This course offers an advanced treatment of key topics in corporate law and governance. It assumes that students have taken the basic course in Business Associations.
Corporate governance is regulated by many of the same laws covered in the basic Business Associations course, but increasingly is also regulated by laws--such as SOX and Dodd-Frank--that get short shrift in the typical Business Associations course. In contrast, those laws are the core focus of this course. This course is premised on Professor Bainbridge's belief that mastering the relevant law requires situating it in an understanding of the contemporary business environment. The legal issues governing executive compensation makes little sense, for example, if one does not understand the political and economic debate over CEO pay. Similarly, to cite just one more example, mastering the high profile issues respecting shareholder rights will be much easier if the students are familiarized with the changing demographics of shareholders and the rise of activist hedge funds. In addition, this course is also premised on Professor Bainbridge's belief that , lawyers practicing in the corporate governance space must be knowledgeable not only about the law but also best practice. As Sir Adrian Cadbury observed in connection with the United Kingdom’s adoption of the so-called Cadbury Code, it is tempting for managers to obey the letter of law while ignoring the deeper purposes behind it. Sound corporate governance structures thus must be informed as much by best practices as well as formal legal rules.

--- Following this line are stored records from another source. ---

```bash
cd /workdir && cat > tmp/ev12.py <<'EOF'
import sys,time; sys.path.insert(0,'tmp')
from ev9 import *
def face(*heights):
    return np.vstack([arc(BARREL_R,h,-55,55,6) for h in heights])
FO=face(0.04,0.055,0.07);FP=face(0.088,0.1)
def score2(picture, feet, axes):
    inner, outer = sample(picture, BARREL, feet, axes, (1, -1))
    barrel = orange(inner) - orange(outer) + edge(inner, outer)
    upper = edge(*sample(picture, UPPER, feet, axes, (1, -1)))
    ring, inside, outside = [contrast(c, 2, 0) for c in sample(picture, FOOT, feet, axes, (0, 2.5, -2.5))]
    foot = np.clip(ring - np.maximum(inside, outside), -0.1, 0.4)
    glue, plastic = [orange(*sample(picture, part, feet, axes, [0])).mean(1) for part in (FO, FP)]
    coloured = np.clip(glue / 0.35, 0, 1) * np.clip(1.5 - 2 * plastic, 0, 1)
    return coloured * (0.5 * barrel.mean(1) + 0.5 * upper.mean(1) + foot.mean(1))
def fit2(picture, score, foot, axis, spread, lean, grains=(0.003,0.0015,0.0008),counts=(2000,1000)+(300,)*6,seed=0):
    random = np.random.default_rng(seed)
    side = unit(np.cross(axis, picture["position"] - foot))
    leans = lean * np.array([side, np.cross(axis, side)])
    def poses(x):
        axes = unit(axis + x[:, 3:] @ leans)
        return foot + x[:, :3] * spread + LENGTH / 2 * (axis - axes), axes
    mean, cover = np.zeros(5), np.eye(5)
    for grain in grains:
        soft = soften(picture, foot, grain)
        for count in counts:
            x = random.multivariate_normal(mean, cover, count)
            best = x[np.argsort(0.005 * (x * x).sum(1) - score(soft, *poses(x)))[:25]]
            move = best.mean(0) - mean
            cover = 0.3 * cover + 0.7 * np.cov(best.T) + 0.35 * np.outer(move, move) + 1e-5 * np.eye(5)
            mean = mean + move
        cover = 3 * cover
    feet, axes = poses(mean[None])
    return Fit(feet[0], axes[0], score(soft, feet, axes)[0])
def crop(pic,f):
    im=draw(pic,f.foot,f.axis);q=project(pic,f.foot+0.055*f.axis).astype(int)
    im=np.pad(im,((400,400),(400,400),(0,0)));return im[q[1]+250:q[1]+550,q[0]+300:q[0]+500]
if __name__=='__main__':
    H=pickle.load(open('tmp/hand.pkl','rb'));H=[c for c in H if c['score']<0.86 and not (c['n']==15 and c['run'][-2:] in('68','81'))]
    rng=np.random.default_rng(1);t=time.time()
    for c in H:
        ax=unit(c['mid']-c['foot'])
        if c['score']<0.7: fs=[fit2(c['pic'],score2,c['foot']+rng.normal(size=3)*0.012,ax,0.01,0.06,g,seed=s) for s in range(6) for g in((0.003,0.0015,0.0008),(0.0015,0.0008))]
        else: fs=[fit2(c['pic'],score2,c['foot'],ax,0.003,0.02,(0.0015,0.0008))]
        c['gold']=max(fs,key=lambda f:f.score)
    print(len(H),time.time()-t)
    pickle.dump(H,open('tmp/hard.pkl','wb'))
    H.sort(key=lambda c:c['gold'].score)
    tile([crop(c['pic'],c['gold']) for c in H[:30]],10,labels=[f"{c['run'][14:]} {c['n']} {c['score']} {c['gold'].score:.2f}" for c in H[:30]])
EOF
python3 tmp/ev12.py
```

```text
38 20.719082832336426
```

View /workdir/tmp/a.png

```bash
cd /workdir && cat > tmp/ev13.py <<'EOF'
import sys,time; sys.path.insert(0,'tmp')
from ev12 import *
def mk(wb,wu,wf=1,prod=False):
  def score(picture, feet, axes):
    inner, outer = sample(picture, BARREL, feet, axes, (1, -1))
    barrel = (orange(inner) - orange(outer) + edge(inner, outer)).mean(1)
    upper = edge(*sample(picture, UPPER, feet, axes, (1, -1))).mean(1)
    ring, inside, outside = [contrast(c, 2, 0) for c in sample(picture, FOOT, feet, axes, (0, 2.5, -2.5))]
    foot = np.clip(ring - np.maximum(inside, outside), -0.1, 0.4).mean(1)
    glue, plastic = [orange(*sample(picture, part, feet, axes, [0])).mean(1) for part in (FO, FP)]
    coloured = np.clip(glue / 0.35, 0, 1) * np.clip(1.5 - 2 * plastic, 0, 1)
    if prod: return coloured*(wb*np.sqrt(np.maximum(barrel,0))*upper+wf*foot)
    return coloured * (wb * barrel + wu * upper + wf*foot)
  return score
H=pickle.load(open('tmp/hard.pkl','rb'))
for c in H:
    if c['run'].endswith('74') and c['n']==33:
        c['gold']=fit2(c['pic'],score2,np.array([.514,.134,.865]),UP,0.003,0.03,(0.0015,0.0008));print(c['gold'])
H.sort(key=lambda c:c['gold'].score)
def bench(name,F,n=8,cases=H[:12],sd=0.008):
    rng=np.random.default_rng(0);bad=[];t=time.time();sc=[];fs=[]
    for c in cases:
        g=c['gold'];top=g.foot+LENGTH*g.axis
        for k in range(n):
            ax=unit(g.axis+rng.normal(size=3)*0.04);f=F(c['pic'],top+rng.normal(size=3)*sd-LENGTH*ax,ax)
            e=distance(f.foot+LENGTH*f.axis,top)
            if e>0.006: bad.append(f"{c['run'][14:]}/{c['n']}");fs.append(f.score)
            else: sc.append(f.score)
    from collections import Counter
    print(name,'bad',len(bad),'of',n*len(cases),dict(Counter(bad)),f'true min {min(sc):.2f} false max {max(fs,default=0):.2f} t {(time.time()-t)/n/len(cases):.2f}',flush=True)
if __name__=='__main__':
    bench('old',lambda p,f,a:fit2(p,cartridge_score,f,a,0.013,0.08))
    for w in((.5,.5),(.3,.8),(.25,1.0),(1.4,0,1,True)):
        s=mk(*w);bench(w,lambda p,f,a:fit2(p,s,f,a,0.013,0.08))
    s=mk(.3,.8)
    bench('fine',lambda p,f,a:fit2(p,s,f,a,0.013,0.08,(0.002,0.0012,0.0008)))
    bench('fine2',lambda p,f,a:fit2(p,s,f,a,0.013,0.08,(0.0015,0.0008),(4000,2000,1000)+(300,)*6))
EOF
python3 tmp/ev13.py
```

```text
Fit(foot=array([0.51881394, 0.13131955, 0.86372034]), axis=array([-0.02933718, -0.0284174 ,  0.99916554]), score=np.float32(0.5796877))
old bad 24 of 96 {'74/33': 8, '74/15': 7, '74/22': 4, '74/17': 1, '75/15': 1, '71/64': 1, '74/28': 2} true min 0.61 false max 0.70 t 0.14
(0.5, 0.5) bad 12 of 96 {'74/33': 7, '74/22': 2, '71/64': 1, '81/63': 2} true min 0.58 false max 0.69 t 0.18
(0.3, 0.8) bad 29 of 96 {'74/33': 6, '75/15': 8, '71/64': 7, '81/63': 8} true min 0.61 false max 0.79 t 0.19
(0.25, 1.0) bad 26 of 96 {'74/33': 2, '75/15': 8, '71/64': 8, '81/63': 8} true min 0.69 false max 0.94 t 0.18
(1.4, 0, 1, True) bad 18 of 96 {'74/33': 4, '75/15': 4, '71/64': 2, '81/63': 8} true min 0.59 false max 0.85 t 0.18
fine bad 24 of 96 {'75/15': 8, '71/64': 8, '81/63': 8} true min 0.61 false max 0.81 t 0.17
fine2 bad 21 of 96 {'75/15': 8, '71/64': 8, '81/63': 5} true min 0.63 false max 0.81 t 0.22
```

Major topics include: Corporate purpose. Federalism and corporate governance. The roles and functions of the board of directors. Director independence. The board's oversight duties, including treatment of federal law governing the audit process and internal controls. Executive compensation. Insider trading. Shareholder activism.
This class is taught via lecture. The examination will be administered on an open book basis. The exam will consist solely of objective questions.